We shall now proceed to see how the TYCHOS model accounts for the all-important “Precession of the Equinoxes” - or, as modern astronomers would call it, the "General Precession". Here's how this name change is explained at the Wikipedia entry for "Axial precession":

"With improvements in the ability to calculate the gravitational force between planets during the first half of the nineteenth century, it was recognized that the ecliptic itself moved slightly, which was named planetary precession, as early as 1863, while the dominant component was named lunisolar precession. Their combination was named general precession, instead of precession of the equinoxes."

If, as demonstrated by several modern-day independent studies, Earth does NOT wobble around its polar axis, it follows that we need to explain how and why our Pole stars keep changing over time. We know that the (binary) star system Thuban, for instance, was our “North star” roughly 4600 years ago. In our current epoch, the (binary) triple star system Polaris is our “North star”. In about 11700 years from now - around the year 13720AD - the (binary) star system Vega will become our “North star”. This is generally agreed upon by most of our world's astronomers.

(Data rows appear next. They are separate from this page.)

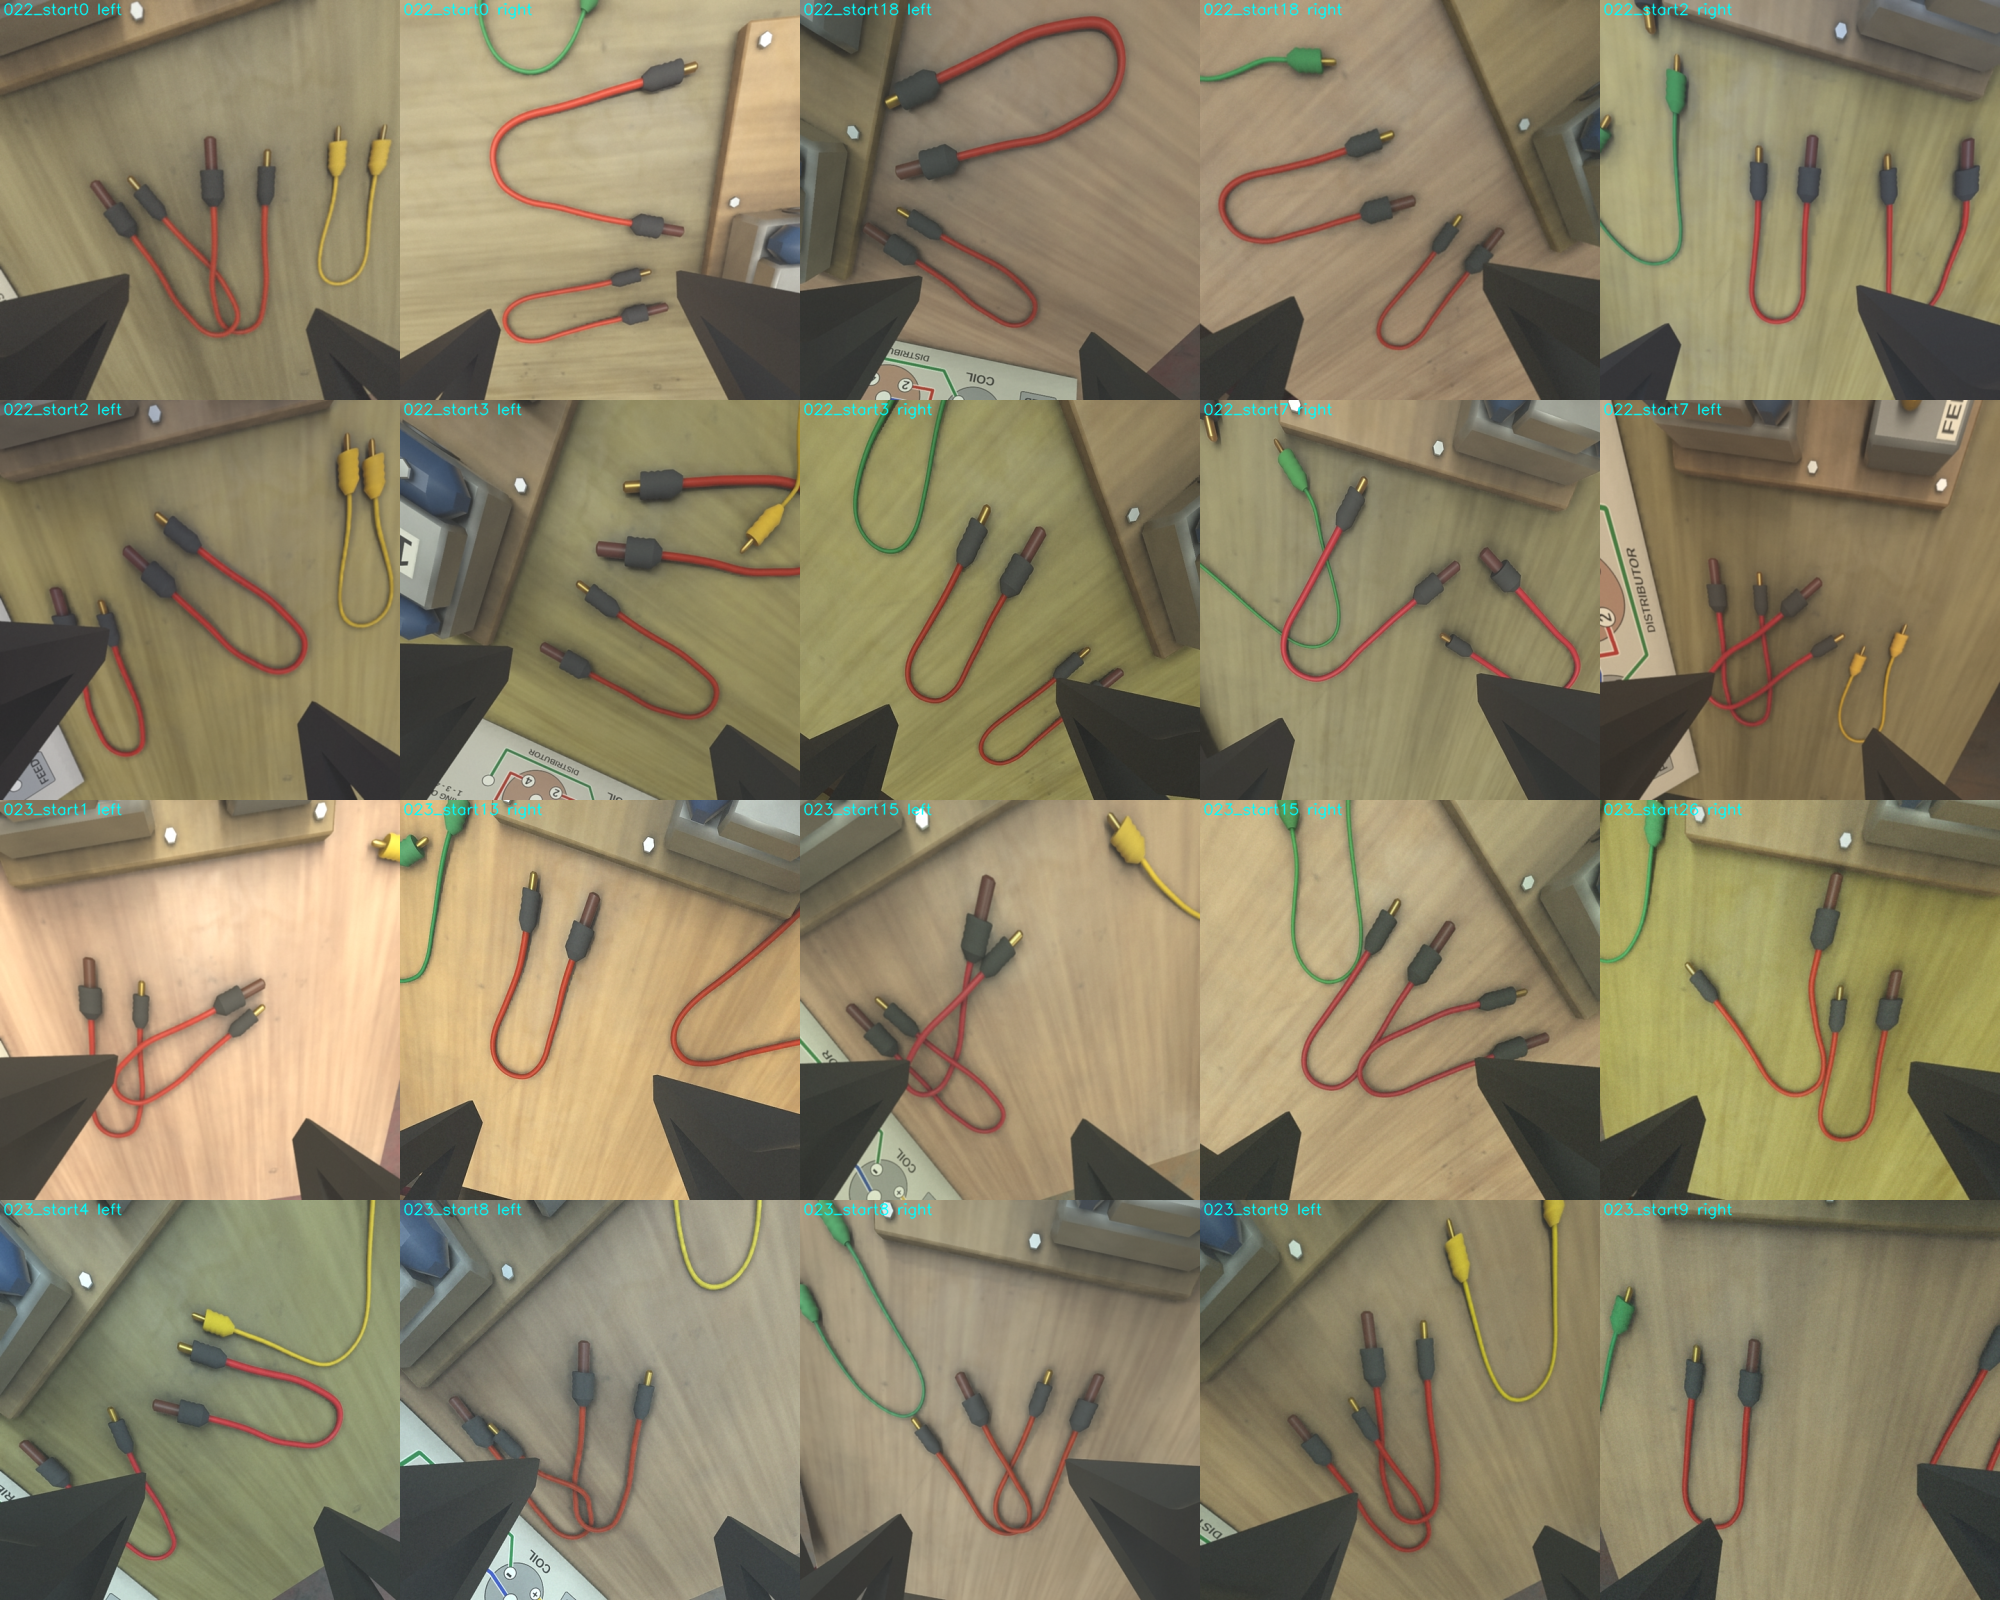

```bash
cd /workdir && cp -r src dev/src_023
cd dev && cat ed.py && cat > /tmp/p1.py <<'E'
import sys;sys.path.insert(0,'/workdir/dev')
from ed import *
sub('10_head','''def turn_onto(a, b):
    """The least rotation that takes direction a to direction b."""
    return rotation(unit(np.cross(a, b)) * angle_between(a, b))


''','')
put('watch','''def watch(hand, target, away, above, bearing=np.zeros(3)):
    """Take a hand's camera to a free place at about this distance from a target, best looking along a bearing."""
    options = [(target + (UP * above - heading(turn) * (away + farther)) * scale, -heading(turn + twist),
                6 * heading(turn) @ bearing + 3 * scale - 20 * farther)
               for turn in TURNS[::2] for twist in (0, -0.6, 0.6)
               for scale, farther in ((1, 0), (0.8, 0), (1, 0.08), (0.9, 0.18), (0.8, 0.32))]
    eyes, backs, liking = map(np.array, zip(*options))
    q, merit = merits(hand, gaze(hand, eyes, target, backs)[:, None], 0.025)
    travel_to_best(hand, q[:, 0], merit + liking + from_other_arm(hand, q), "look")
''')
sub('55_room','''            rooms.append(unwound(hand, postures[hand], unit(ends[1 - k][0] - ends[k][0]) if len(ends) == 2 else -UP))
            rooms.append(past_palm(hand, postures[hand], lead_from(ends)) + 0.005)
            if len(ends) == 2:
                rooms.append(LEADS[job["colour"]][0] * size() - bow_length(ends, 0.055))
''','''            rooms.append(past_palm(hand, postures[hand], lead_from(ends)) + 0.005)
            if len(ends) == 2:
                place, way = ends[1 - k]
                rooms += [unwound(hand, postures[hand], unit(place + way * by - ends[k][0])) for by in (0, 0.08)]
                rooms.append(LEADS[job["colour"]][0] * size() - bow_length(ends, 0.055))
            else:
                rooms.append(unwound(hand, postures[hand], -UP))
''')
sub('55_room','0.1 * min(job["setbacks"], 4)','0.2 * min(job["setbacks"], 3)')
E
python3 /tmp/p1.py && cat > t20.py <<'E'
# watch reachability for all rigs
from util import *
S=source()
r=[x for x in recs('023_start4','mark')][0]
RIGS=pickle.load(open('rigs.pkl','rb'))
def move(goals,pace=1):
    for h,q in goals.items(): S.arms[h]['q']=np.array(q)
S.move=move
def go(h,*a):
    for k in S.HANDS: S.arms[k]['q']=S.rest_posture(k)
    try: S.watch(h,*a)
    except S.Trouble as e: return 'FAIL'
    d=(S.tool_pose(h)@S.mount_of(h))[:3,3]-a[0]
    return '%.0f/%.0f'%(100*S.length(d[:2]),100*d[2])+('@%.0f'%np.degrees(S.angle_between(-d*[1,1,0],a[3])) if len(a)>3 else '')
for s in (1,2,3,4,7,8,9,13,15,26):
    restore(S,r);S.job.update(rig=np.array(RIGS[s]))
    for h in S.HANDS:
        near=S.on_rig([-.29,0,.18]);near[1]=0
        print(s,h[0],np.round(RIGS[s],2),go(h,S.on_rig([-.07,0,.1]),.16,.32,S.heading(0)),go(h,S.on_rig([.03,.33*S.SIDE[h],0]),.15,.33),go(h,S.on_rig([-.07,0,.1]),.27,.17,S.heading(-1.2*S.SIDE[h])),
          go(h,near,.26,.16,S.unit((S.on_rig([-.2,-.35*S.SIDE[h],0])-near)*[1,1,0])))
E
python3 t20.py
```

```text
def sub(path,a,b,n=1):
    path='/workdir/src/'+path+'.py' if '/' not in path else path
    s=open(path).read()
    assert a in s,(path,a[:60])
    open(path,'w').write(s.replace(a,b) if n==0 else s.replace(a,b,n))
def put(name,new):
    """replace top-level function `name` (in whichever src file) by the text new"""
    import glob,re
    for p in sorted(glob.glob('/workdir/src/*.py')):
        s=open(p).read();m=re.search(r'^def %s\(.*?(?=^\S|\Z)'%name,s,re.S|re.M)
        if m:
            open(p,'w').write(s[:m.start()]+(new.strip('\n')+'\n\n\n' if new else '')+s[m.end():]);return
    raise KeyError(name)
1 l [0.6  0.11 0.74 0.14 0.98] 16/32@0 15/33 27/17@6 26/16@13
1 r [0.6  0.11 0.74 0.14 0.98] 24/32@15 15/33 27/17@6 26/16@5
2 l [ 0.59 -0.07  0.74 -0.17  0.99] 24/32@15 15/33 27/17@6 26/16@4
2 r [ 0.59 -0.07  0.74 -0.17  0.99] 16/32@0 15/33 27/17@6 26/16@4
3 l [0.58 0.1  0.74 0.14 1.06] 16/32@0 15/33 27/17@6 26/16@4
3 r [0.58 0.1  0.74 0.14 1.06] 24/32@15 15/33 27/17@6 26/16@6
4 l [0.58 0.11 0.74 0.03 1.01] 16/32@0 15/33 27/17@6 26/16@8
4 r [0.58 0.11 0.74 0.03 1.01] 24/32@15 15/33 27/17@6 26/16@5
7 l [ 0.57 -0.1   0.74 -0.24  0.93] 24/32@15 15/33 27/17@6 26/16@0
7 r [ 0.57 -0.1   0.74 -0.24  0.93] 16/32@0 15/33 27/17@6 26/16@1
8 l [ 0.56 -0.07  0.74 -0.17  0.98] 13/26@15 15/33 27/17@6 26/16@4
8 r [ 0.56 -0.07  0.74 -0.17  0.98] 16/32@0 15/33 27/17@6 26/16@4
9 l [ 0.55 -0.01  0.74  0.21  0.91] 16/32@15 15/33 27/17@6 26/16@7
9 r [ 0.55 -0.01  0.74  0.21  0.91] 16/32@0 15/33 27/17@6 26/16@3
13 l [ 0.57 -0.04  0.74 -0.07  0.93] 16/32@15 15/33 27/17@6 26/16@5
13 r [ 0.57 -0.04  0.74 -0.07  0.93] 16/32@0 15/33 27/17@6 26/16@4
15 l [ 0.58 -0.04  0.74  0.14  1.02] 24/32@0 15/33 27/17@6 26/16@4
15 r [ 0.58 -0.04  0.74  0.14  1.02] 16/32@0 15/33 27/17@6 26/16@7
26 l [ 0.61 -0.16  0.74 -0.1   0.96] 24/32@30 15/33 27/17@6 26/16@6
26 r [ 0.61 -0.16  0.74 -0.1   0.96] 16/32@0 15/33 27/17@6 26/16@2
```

Here is a classic / conventional illustration plotting the circular motion responsible for our “North Stars” to change over time. Please note that, if viewed from an imaginary spaceship hovering above our North Pole, this circular motion proceeds in a clockwise direction:

Above — from Professor Mahoney’s Astronomy Website by Robert Mahoney (2016)

Now, if Earth doesn’t wobble around its polar axis (as currently believed), could it instead be physically moving clockwise (as seen from our North stars) below the circular path which extends from Polaris to Vega, and back again to Polaris? Surely, this wouldn’t be too much of a fanciful proposition; after all, we now know that every single celestial body in our skies move around 'local' orbits of their own. In any event, to believe that Earth would be the ONE-AND-ONLY orbitless, non-rotating and immobile body in the entire universe is just silly - yet, this is what most 'biblical' geocentrists (and flat earthers) propose...

Let us put this proposition to the test and see if we can find out at what speed the Earth would travel as it completes this 360° journey - around a circle which I have called the PVP orbit (Polaris-Vega-Polaris). To do so, we will first need to estimate its approximate diameter. My next set of graphics should hopefully illustrate in a comprehensible manner the methodology behind my appraisal of the PVP orbit's diameter.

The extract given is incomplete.